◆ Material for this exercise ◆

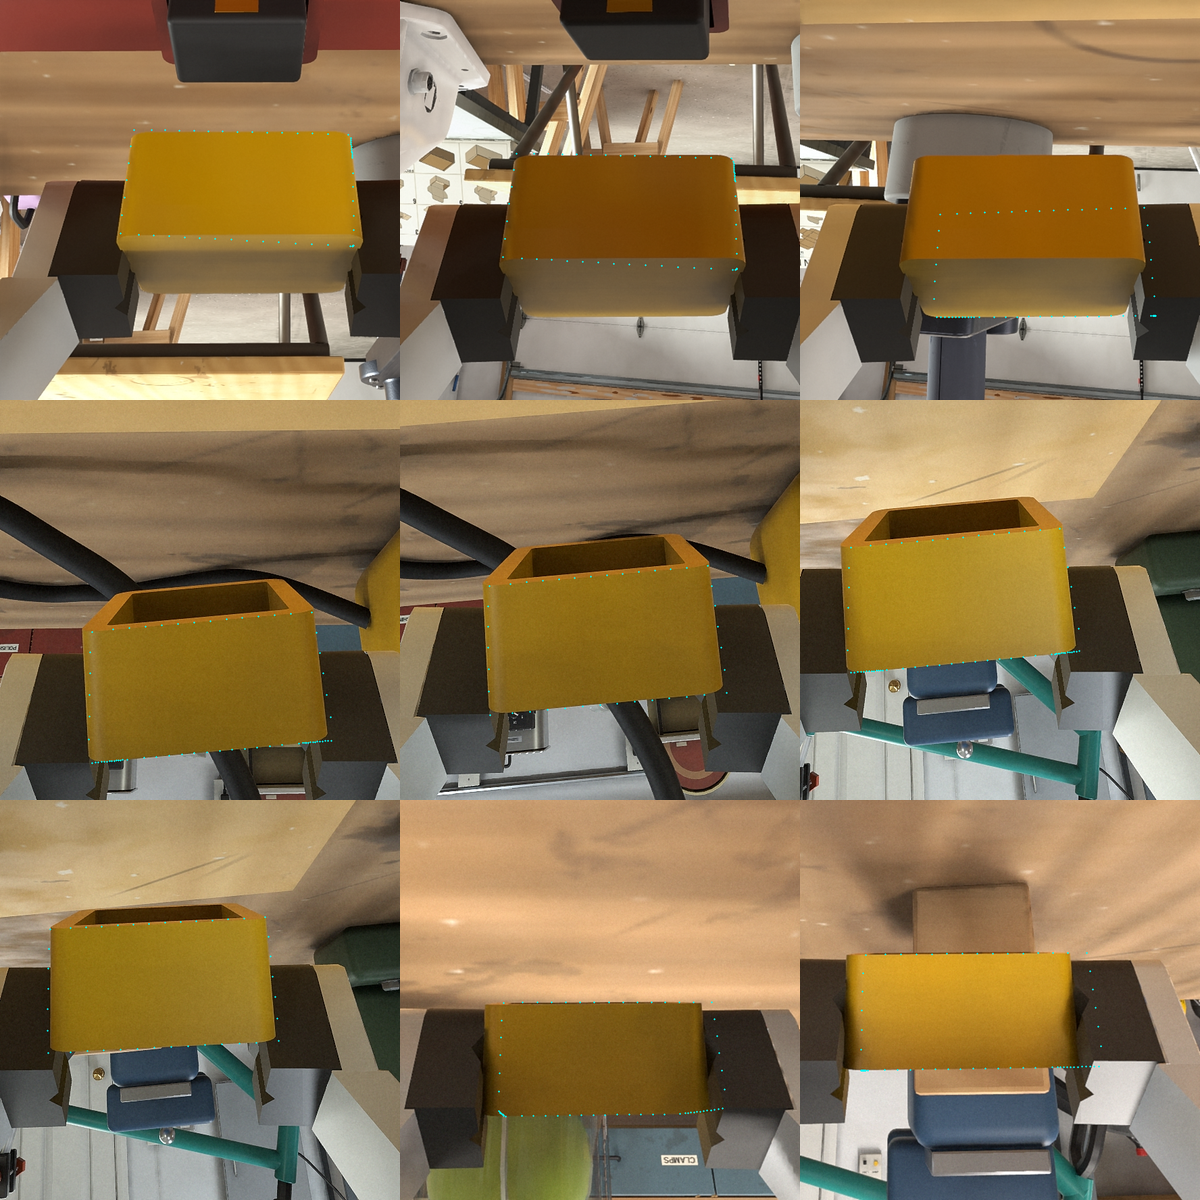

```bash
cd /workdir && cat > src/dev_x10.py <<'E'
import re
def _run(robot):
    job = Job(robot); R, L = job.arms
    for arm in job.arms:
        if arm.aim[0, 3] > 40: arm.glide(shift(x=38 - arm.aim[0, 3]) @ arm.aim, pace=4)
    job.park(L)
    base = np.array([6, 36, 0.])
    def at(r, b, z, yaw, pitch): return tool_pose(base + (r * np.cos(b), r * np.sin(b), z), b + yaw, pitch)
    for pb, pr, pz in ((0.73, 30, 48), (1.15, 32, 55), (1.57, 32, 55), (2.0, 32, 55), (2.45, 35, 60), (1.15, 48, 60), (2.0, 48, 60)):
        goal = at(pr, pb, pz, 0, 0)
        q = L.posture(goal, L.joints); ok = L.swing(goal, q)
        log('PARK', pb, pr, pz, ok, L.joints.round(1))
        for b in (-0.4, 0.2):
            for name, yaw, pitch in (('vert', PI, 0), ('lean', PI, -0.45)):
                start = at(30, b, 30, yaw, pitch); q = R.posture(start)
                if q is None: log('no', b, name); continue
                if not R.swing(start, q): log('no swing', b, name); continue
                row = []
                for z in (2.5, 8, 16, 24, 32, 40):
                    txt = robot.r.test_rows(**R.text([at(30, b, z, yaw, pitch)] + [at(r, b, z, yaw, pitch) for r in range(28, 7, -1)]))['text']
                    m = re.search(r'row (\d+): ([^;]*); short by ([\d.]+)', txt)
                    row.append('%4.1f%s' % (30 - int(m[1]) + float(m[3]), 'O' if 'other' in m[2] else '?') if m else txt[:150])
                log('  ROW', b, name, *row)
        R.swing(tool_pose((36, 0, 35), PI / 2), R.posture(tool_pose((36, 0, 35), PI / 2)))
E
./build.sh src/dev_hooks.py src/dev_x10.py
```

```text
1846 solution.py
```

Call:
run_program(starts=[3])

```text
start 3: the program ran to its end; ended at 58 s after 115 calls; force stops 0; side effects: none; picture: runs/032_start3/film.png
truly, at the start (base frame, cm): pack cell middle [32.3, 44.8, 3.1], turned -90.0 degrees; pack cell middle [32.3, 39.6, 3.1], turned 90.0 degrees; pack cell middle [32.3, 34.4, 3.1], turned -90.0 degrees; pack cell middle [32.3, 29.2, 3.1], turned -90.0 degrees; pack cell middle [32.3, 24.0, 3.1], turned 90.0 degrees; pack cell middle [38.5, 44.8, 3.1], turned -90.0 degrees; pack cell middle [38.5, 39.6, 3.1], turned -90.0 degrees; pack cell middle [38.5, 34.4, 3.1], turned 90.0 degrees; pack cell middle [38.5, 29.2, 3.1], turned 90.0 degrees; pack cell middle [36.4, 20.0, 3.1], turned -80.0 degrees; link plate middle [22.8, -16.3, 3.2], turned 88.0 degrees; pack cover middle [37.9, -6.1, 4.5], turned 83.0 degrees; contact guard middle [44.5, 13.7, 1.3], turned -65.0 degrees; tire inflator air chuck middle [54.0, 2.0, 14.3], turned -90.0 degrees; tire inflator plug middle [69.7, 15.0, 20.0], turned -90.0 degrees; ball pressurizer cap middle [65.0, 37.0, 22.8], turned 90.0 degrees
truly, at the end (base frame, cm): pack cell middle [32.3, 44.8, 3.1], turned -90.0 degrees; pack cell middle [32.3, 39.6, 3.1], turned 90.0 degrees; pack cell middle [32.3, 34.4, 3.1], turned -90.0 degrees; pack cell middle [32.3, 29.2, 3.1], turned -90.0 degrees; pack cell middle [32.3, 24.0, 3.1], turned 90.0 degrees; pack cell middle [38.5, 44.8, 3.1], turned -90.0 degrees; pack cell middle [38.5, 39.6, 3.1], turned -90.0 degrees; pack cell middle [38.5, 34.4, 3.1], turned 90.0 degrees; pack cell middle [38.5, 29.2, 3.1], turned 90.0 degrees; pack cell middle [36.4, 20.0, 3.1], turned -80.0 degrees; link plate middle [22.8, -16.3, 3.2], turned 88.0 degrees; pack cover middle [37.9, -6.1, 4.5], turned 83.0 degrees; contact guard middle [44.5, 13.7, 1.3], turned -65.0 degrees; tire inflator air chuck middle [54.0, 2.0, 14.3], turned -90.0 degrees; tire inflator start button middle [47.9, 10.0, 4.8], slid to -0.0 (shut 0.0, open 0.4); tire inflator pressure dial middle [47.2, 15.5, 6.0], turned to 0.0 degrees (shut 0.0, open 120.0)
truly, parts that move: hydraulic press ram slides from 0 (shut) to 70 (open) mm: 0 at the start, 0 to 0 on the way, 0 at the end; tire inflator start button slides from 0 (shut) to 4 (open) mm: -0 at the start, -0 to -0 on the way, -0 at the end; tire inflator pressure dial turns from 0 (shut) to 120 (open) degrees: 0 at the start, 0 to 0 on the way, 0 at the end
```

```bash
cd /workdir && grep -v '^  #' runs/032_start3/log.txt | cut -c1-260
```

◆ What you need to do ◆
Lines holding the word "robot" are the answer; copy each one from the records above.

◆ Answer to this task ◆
def _run(robot):
    job = Job(robot); R, L = job.arms
                    txt = robot.r.test_rows(**R.text([at(30, b, z, yaw, pitch)] + [at(r, b, z, yaw, pitch) for r in range(28, 7, -1)]))['text']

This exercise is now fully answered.